Little Hope for Rio+20
From June 20-22, a United Nations conference, called Rio+20, will be held in Rio de Janeiro with the goal of getting the world’s countries to adopt stricter environmental protocols, particularly concerning greenhouse gas emissions. The conference comes amid growing calls from scientists and green activists that global CO2 levels are reaching a “tipping point.” However, these warnings have been overwhelmingly drowned out by the pressures of the continuing economic crisis. As the European Union’s financial stability grows increasingly uncertain and the American recovery faces a slowdown, environmental efforts have been given the cold shoulder.
In the United States, the green industry has gotten quite a bit of bad publicity recently, mostly surrounding the infamous Solyndra loan scandal where the Obama administration gave the go-ahead for a $535 million loan guarantee to the solar panel company, which proceeded to go bankrupt. Accusations of the green industry being the beneficiary of crony capitalism are particularly stinging during these tough economic times. When most businesses are struggling to grow and hire new workers, many people see it as nonsensical for the government to dote on green companies. As such, the potential advances of the Rio +20 conference are preemptively restrained by the focus on fiscal growth in many developed countries.
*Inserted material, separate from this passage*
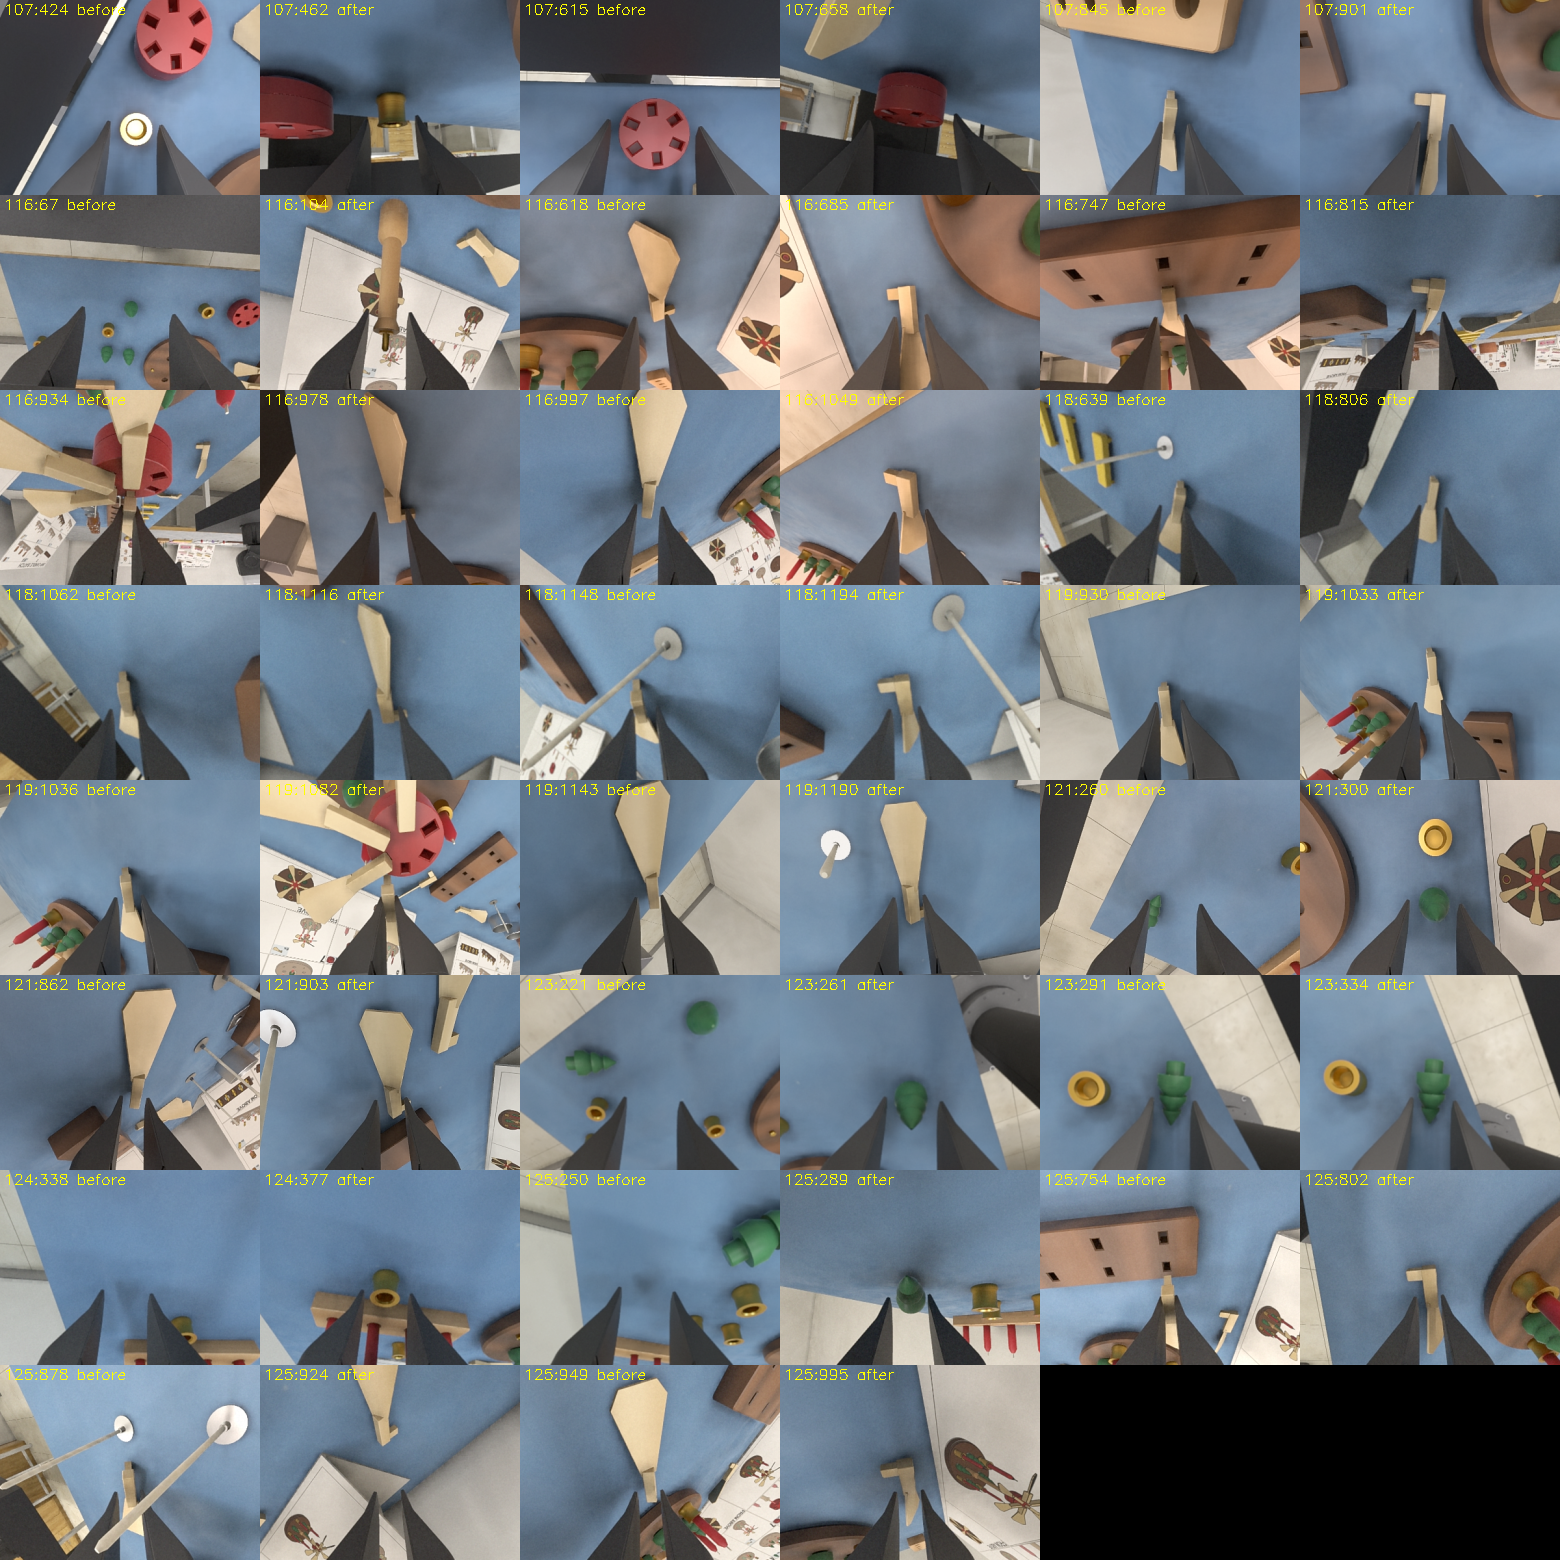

Proponents of the conference hope for agreements for significant carbon reduction and environmental conservation efforts, but this is medicine that much of the world’s economy simply will not take. The predominant characteristic of the global economy is currently uncertainty, and imposing new environmental regulations on corporations only adds to this problem. Government regulations can find popular support in times of fiscal crisis if they support job growth and/or protect consumers, but regulations that are designed to reduce carbon emissions are unlikely to receive much support simply because they make products more expensive. For example, right now the United States would never impose new gasoline taxes (say, in an attempt to push people away from automobiles and towards mass transit) because gasoline prices are already very high and a significant burden on consumers. The only way that green technology will be able to take the place of fossil fuels is if they become marketable and significantly more efficient, and such developments take much time and research. The green industries need to be able to survive without being propped up by the government through persistent subsidies or stifling penalties on their competition. Therefore, pursuing an “all of the above” energy policy, where both the renewable and non-renewable energy industries are treated equally by the government and where the market decides who wins, is the best bet for the US and can hopefully serve as a model for other developed nations.
However, that still leaves the matter of developing and emerging economies that do not have the infrastructural base for green energy. At Rio+20, any mention of carbon taxes or UN-mandated “cap and trade” will send the developed nations running for the doors. The uncertainty associated with the creation of such international protocols will not be desired by a European Union that does not even know if it can survive and a United States that is starving for jobs, and if the EU and the US (the two largest economies in the world) are not enthusiastically onboard, then the entire conference will be hopelessly hamstrung.